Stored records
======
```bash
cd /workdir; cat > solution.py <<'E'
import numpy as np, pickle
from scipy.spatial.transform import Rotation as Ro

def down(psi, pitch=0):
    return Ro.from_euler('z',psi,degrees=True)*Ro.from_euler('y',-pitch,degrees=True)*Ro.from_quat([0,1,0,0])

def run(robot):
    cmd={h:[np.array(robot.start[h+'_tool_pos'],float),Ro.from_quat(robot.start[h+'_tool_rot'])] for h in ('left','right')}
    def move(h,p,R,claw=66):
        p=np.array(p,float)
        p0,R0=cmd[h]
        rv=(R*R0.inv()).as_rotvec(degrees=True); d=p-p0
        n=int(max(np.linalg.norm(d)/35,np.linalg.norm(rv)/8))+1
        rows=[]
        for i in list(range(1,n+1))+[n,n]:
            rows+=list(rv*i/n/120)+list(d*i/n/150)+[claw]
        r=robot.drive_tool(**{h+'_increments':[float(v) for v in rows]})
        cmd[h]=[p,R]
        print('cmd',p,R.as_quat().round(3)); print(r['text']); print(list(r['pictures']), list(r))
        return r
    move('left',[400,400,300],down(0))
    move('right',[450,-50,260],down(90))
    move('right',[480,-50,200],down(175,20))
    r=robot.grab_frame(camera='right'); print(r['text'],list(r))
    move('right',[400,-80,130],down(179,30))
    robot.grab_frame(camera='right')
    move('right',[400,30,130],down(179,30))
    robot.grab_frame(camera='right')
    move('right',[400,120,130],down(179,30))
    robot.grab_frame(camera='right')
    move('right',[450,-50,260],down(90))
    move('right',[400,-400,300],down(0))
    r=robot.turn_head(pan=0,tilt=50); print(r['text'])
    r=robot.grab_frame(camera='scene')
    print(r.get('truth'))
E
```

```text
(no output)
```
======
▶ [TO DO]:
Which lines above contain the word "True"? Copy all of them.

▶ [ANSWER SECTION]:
    return Ro.from_euler('z',psi,degrees=True)*Ro.from_euler('y',-pitch,degrees=True)*Ro.from_quat([0,1,0,0])
        rv=(R*R0.inv()).as_rotvec(degrees=True); d=p-p0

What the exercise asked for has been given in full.